Puerto Rican historic place

The Telephone and Telegraph Station of Guaynabo (Spanish: Oficina de Telégrafo y Teléfono de Guaynabo) is a one-story flat roof building located in the downtown (pueblo) area of Guaynabo, Puerto Rico. It was designed in the Art Deco style and constructed entirely of reinforced concrete with glass blocks and ornamental ironwork. It is one of the few (private or public) buildings in the island built entirely in this architectural style. It was added to the United States National Register of Historic Places on July 3, 2012.

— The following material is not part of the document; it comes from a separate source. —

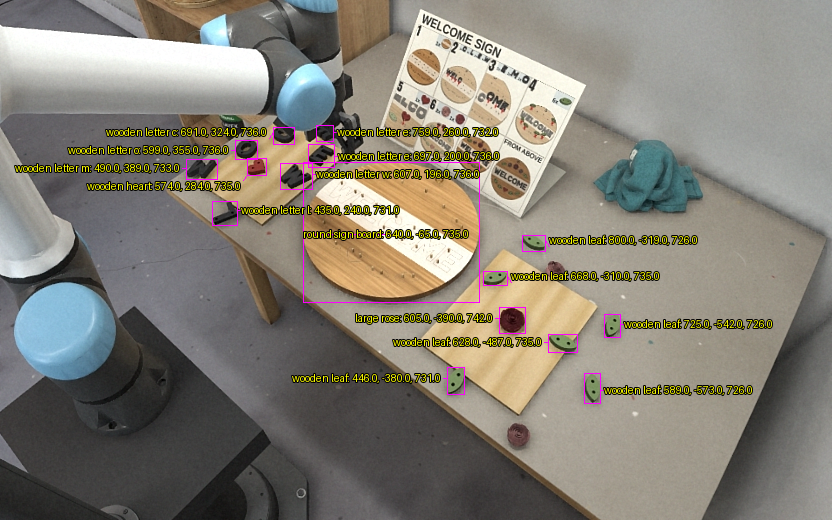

The Telegraph and Telephone Station of Guaynabo was constructed in 1948, and since then it has become a significant piece in the history of telecommunications in Guaynabo. It was one of three identical Art Deco buildings of a prototype that combine both the telegraph and telephone services under one roof. This solid, modern and permanent building prototype was designed by the Department of the Interior of Puerto Rico for the installation of the automatic telephone and established in the towns of Juncos, Aibonito and Guaynabo. These buildings gave a new recognizable physical form to both the telephone company and the telegraph station in the island. Constructed between 1943 and 1949, they were also the entities that connected the people of Puerto Rico with the rest of the world. This is one of the two that still remain of those built by the Communications Authority of Puerto Rico’s office facilities, and the only one still existing of the three that was constructed of the Art Deco prototype.

The building today houses the Telegraph Museum, which is administered by the municipal government of Guaynabo. The Telegraph Museum aims to preserve the history of this invention and the history of communications in Puerto Rico.